埃里克缓缓站直身体,青灰色的皮肤在黎明微光下泛着金属般的光泽,他低头看了看自己的双手——那双曾拥抱妻儿、如今却能撕裂钢铁的手。
他不需要计划复杂的战术。他有的是时间,有的是耐心,有的是……仇恨。
第一天,他只是在观察。
看着维修队下船,在武装护卫下检修船体损坏部位;看着无人机像烦人的苍蝇一样在天空盘旋;看着船上的人越来越焦躁——他们一定发现了港口的惨状,一定在猜测敌人是谁。

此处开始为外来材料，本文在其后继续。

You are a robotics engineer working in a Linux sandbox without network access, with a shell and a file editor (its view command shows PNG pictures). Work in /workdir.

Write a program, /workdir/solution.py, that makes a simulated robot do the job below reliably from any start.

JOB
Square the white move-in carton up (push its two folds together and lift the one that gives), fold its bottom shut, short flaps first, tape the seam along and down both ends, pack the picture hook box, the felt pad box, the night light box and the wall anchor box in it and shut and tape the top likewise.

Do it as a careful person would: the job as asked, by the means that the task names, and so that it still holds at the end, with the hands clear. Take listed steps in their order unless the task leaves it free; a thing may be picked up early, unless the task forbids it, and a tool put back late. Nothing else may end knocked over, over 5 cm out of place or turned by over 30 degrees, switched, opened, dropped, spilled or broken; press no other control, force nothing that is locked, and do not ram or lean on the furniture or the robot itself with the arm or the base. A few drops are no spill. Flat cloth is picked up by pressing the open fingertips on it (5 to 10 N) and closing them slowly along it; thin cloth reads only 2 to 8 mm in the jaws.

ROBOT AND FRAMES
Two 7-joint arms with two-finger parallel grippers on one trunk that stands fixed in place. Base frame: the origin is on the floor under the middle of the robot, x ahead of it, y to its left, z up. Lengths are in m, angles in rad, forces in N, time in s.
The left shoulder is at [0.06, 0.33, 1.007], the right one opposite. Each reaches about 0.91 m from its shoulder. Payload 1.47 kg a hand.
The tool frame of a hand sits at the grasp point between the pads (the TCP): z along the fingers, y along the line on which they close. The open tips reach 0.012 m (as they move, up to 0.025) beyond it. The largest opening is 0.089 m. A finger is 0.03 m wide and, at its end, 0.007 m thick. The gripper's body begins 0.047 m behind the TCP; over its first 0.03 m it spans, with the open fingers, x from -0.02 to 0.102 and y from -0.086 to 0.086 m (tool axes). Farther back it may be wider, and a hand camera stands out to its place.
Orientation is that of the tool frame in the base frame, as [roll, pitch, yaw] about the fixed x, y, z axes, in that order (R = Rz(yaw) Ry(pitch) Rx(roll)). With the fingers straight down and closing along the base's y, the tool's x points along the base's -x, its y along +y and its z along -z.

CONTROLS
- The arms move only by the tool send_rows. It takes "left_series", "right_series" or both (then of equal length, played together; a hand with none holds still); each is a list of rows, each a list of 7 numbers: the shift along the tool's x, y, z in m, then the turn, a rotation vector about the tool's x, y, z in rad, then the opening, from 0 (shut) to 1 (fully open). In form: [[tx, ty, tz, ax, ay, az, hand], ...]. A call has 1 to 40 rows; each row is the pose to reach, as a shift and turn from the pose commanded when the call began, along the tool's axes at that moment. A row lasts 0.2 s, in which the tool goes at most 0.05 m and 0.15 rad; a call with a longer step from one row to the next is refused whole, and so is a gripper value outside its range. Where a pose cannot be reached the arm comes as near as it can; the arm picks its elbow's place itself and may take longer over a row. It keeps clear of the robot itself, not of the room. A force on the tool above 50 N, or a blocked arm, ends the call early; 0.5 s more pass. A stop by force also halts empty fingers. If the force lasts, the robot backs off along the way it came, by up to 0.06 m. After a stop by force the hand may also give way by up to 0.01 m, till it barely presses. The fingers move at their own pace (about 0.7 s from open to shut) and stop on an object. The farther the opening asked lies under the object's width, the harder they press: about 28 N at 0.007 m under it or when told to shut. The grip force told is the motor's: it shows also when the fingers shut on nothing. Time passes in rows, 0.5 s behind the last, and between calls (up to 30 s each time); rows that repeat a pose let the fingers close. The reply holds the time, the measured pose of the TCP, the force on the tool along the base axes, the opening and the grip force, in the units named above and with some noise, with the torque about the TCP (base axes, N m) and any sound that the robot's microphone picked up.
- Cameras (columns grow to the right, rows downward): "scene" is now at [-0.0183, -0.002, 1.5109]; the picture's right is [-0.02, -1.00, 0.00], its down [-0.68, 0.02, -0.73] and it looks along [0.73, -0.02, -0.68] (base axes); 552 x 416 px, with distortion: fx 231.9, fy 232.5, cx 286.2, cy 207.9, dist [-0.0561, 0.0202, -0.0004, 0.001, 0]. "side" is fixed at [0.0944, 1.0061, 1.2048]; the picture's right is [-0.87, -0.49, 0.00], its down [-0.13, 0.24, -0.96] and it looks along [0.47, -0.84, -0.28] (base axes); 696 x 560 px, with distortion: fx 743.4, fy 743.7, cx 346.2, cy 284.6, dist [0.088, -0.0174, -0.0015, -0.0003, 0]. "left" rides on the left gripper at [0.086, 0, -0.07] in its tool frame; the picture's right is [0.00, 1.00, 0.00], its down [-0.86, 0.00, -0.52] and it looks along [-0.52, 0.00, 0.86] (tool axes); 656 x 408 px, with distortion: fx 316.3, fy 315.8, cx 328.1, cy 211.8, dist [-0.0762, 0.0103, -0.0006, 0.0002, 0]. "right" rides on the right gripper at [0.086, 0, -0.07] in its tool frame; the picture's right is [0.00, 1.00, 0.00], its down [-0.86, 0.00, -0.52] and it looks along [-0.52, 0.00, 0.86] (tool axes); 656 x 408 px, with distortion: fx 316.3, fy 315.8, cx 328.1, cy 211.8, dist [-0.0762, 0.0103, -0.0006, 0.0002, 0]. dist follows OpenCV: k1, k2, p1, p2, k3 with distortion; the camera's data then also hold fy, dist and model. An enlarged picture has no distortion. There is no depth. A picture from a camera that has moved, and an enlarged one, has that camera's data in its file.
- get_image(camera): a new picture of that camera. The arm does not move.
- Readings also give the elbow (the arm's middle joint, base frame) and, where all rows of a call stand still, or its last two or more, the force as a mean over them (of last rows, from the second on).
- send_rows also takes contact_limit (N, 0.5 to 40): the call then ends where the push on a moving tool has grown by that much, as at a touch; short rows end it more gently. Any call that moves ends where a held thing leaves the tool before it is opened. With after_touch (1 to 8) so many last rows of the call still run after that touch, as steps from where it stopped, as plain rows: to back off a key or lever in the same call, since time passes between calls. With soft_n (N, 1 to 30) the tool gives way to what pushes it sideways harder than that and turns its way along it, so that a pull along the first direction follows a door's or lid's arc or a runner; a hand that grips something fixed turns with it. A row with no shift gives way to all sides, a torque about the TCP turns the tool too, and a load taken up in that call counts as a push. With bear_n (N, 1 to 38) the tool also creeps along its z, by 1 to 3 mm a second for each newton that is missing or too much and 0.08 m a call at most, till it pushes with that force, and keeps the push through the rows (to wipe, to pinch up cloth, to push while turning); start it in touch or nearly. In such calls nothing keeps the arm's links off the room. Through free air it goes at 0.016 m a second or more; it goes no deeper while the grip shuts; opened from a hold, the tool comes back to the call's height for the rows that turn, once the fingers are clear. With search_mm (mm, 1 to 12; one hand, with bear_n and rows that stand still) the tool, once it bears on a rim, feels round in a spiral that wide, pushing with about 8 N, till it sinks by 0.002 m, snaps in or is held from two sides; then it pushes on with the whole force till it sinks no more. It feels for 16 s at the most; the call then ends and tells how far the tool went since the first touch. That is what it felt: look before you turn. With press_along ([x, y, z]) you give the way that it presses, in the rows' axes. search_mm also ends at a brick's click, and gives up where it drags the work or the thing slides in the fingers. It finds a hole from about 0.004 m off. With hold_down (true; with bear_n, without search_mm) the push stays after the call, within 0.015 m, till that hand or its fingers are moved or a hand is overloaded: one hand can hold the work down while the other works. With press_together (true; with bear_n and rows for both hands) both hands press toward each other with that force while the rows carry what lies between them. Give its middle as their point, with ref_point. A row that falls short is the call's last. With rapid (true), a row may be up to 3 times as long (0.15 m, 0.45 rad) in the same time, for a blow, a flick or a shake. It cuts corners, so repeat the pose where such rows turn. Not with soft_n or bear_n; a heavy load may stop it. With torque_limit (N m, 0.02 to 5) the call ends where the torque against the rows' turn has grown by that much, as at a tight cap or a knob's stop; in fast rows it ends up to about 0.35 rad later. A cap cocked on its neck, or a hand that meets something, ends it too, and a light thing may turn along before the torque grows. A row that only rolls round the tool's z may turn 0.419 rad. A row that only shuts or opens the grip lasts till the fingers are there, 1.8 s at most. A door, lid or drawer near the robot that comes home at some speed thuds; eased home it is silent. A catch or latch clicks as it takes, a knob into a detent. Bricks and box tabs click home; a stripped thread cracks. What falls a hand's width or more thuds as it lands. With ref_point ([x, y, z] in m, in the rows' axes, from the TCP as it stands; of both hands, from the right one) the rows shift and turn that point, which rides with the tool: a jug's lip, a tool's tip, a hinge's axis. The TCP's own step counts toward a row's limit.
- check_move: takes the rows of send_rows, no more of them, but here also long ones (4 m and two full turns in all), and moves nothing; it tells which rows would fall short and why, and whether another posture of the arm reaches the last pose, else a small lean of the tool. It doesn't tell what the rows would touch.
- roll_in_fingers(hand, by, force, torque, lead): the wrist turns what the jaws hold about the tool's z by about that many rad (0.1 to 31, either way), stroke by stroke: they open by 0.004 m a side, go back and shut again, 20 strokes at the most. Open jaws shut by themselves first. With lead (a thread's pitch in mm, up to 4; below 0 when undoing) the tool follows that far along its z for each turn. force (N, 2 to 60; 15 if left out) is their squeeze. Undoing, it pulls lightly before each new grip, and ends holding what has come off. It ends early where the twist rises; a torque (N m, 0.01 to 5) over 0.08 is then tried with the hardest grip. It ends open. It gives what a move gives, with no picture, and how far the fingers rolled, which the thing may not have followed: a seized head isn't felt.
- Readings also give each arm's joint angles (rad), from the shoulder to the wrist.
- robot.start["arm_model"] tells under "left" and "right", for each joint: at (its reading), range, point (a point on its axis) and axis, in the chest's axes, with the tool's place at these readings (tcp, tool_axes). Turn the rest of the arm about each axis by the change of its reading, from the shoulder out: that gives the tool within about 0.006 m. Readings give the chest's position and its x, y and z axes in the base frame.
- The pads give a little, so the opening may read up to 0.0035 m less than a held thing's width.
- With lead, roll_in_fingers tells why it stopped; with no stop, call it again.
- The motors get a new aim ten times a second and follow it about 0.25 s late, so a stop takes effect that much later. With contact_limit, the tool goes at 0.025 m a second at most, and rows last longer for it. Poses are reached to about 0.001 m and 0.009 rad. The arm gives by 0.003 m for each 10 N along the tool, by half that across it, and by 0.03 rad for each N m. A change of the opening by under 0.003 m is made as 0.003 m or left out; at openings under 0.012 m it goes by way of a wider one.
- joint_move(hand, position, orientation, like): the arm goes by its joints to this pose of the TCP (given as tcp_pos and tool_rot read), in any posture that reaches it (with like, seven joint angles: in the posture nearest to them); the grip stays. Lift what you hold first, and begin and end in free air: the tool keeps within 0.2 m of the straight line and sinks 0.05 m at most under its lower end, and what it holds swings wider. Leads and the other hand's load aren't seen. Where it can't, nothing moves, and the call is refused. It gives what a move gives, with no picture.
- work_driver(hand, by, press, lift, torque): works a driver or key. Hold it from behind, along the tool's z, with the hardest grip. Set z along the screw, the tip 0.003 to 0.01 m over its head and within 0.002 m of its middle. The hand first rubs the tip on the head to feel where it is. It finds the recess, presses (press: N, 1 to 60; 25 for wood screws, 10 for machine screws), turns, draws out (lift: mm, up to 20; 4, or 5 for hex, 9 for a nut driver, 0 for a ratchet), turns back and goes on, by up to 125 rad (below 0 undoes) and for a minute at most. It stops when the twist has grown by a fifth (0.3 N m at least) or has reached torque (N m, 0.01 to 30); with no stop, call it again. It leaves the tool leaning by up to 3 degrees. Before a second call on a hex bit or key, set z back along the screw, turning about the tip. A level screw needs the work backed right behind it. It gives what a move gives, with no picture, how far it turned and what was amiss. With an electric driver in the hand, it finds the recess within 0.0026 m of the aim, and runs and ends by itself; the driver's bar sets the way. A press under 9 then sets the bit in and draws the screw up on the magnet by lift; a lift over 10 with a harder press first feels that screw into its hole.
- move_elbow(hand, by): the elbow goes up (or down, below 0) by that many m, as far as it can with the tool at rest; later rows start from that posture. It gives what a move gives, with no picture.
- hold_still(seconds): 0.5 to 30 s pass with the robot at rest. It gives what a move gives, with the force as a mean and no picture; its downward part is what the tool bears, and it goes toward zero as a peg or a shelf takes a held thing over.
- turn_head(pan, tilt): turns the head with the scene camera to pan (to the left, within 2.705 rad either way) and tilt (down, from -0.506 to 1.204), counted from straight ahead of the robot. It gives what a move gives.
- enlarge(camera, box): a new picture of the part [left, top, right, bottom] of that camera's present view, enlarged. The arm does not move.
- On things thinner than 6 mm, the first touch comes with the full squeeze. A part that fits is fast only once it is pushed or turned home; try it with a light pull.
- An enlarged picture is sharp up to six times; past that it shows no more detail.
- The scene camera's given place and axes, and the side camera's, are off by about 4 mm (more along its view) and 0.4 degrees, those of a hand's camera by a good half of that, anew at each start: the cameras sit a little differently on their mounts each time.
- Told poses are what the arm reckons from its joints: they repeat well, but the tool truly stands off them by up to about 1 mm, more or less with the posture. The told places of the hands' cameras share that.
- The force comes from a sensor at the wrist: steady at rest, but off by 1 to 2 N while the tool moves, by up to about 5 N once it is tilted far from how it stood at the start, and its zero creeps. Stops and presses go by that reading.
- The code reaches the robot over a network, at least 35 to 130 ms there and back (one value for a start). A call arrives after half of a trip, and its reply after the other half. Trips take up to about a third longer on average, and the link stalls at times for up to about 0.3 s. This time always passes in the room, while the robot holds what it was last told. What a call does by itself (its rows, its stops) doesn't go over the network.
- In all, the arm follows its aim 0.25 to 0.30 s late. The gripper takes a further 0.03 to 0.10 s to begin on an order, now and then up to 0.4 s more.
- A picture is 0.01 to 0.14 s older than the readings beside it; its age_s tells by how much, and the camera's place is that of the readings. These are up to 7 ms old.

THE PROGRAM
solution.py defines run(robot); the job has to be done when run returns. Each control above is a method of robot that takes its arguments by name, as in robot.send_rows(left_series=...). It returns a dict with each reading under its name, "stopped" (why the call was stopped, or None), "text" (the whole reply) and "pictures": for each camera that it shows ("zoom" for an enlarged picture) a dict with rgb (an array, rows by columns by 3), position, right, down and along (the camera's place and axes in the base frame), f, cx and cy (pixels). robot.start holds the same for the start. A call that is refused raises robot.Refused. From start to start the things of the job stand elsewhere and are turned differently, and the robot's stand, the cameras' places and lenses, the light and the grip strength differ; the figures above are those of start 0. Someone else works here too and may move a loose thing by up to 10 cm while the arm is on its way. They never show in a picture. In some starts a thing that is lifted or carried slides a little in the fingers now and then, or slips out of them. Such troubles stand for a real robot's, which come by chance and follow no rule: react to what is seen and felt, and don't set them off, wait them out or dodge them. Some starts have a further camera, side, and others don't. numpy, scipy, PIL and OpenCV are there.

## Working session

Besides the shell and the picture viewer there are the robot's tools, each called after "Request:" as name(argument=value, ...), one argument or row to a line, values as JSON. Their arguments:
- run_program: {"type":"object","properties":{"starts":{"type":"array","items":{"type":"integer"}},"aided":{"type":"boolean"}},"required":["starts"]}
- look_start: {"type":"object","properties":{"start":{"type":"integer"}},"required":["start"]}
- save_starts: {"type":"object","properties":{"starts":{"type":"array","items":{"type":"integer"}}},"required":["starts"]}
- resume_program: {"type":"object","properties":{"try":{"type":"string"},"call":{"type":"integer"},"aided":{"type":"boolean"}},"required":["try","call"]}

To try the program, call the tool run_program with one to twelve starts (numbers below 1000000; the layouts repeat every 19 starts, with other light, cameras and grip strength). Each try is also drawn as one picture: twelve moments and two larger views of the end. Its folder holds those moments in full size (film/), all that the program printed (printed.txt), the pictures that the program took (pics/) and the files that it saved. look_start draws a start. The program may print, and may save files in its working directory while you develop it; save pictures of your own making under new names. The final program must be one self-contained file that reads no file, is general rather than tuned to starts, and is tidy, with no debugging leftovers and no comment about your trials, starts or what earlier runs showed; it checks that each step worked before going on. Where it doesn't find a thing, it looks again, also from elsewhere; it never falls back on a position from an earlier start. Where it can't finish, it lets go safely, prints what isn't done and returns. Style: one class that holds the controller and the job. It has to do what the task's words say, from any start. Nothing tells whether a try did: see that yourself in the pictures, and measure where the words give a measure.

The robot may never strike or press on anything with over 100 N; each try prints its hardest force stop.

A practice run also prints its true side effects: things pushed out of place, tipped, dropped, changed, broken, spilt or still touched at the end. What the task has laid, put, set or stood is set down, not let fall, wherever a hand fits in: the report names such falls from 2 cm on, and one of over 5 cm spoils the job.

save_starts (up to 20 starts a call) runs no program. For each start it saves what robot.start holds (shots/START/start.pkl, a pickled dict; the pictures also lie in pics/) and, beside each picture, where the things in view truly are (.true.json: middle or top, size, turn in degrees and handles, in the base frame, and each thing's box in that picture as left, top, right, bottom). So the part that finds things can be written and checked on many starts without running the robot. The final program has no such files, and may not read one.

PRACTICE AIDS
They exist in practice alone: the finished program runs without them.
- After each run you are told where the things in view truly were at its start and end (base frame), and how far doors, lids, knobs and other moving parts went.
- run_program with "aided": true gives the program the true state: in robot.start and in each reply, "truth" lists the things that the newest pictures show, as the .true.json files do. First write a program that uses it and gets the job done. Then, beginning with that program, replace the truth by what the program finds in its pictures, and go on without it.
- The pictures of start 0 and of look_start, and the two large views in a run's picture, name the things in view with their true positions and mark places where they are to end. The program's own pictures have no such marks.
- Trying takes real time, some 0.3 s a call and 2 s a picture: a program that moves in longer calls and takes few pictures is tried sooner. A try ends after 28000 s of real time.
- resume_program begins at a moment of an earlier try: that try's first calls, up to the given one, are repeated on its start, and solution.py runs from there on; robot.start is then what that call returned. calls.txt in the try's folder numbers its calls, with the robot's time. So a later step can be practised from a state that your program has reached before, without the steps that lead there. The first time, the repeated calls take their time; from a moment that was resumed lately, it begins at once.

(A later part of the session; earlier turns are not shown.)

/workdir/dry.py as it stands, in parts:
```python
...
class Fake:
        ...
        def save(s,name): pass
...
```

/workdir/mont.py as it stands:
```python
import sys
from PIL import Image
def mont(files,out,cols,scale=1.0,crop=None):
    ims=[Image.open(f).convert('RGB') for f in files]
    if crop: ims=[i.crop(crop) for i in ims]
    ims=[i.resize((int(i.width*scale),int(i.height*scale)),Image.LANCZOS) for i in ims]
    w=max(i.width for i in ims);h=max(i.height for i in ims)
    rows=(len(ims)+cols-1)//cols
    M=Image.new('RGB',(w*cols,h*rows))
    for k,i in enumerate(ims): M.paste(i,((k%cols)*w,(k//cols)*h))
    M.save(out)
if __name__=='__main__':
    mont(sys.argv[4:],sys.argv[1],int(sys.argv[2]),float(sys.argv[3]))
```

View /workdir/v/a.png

埃里克享受他们的恐惧,他能在风中“尝”到那种情绪:像酸腐的牛奶,像生锈的铁,让他喉咙发紧,却也让他的血液沸腾。
第二天夜晚,他开始行动。
他潜入港口仓库区——那里还有些区域无人机没有仔细搜索。他找到了备用发电机的燃料库,没有破坏,只是将所有的燃料阀微微拧开,让柴油慢慢渗漏到排水系统里。然后他在几个关键位置放置了从尸体身上找到的打火机,用细线做了简单的触发装置——当有人检查时,就会引爆积累的油气。

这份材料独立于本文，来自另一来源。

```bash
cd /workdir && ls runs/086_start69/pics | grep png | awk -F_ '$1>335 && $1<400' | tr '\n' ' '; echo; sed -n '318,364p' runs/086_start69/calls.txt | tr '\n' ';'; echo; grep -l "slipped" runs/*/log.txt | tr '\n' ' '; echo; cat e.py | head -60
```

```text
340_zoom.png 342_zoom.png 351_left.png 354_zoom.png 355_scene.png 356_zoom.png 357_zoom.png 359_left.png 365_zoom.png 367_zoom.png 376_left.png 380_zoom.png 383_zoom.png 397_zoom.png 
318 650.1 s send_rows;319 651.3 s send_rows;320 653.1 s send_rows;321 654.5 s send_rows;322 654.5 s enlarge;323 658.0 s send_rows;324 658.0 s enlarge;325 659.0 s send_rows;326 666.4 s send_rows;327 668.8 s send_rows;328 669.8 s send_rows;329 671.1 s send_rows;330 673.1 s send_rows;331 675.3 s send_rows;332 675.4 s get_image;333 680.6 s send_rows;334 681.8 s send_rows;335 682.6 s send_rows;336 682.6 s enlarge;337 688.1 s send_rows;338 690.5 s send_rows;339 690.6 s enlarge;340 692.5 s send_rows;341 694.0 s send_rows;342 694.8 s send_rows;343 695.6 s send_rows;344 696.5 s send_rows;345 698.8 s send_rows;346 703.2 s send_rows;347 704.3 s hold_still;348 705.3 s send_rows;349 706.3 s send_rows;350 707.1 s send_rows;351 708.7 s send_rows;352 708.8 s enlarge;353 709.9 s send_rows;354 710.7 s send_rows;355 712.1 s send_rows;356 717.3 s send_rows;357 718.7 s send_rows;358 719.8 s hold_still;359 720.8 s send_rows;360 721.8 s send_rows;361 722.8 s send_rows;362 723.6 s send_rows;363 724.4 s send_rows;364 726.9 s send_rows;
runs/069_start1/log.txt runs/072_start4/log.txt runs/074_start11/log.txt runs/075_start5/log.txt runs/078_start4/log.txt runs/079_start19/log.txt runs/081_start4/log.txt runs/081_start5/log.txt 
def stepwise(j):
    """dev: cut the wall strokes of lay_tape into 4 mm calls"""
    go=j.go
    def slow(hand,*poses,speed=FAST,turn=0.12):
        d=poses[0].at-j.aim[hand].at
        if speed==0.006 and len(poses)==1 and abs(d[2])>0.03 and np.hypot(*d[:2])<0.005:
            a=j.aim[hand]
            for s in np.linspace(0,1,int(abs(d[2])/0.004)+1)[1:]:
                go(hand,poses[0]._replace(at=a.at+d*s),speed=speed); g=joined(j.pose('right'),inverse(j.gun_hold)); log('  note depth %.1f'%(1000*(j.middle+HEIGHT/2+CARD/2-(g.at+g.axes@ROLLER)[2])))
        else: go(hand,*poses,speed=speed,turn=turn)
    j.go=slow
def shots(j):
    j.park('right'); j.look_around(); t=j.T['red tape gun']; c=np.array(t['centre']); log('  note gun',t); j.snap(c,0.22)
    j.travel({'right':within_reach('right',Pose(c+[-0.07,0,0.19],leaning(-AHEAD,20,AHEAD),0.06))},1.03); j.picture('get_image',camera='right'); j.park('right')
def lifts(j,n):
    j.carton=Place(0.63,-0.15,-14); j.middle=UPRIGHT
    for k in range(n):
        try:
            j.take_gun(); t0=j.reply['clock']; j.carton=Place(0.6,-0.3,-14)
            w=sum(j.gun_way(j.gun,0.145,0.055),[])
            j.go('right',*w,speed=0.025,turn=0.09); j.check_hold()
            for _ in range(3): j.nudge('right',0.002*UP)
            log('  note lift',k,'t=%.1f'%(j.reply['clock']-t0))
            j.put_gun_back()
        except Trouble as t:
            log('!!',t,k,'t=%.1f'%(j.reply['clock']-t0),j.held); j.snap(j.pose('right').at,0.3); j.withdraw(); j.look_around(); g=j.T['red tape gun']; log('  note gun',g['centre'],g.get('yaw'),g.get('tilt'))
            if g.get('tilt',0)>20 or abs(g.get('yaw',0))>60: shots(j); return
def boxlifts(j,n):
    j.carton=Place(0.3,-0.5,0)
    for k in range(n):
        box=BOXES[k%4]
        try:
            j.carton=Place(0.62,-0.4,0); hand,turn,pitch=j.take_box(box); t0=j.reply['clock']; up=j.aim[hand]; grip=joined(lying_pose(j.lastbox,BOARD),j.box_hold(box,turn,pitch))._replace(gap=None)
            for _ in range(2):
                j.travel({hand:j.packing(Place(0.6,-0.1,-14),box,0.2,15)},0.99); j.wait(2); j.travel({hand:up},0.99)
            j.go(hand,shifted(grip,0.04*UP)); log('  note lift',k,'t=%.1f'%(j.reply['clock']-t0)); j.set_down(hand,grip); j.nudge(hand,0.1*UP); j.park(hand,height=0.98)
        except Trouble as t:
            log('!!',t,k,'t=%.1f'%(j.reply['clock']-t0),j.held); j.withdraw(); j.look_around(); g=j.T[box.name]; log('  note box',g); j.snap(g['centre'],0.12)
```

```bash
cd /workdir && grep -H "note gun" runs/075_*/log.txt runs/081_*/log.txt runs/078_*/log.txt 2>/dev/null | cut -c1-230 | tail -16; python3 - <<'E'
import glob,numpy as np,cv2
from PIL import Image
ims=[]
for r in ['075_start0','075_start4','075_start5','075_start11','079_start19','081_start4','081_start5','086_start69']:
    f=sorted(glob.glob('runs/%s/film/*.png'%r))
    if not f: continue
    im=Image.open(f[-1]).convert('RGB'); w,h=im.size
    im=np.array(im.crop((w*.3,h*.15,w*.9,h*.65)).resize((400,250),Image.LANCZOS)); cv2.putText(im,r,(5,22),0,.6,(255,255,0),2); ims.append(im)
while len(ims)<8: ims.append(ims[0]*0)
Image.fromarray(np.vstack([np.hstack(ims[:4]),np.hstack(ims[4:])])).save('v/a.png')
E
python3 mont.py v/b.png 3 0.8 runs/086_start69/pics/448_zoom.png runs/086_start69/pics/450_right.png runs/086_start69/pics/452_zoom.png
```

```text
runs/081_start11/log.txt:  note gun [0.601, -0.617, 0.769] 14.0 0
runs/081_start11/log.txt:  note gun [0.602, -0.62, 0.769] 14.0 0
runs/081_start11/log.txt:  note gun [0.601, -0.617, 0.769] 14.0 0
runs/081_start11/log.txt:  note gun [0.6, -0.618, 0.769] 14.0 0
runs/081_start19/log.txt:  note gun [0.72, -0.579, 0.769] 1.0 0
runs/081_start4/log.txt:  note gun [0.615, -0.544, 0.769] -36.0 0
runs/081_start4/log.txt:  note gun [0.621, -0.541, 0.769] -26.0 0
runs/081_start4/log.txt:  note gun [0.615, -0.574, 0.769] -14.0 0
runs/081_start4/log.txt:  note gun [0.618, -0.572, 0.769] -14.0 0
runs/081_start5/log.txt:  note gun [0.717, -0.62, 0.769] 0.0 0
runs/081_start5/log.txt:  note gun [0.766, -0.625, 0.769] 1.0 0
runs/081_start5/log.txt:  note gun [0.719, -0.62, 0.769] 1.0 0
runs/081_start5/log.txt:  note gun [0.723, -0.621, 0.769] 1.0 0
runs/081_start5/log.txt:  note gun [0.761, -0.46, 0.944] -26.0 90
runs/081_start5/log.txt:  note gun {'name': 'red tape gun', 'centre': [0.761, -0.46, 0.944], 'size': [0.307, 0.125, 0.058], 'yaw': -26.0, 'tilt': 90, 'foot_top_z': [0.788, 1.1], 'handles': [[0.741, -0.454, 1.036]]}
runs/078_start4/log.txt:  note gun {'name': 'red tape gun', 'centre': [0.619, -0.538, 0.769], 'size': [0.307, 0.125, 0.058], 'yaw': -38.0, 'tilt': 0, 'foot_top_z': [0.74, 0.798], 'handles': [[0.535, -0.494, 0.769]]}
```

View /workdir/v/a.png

他还找到了港口的通讯中转站,里面的设备已经被他之前破坏,但维修队可能会来检查,他在设备机柜里留下了“礼物”:几枚从安保尸体上取下的破片手雷,绊线连接在柜门上。
布置完这些,他爬上港口最高的起重机,坐在操作室里,像蜘蛛坐在网中央,等待飞虫触网。
第三天下午,维修队的一支小组进入了仓库区。他们奉命检查燃油储备,为“怒海方舟”补充燃料。
六个人,全副武装,带头的是个经验丰富的老兵。他们很警惕,两人在前,两人在后,中间两人负责检查,但他们的警惕是针对“可能潜伏的敌人”,而不是针对环境本身。
埃里克从起重机上看着他们走进仓库,他的视力在改造后变得异常锐利,即使隔着三百米,也能看清每个人脸上的表情:紧张,他们还没真正理解自己面对的是什么。
小组长打开燃料库的门,一股浓烈的柴油味扑面而来。
“该死,泄漏了。”他嘟囔着,打开手电往里照。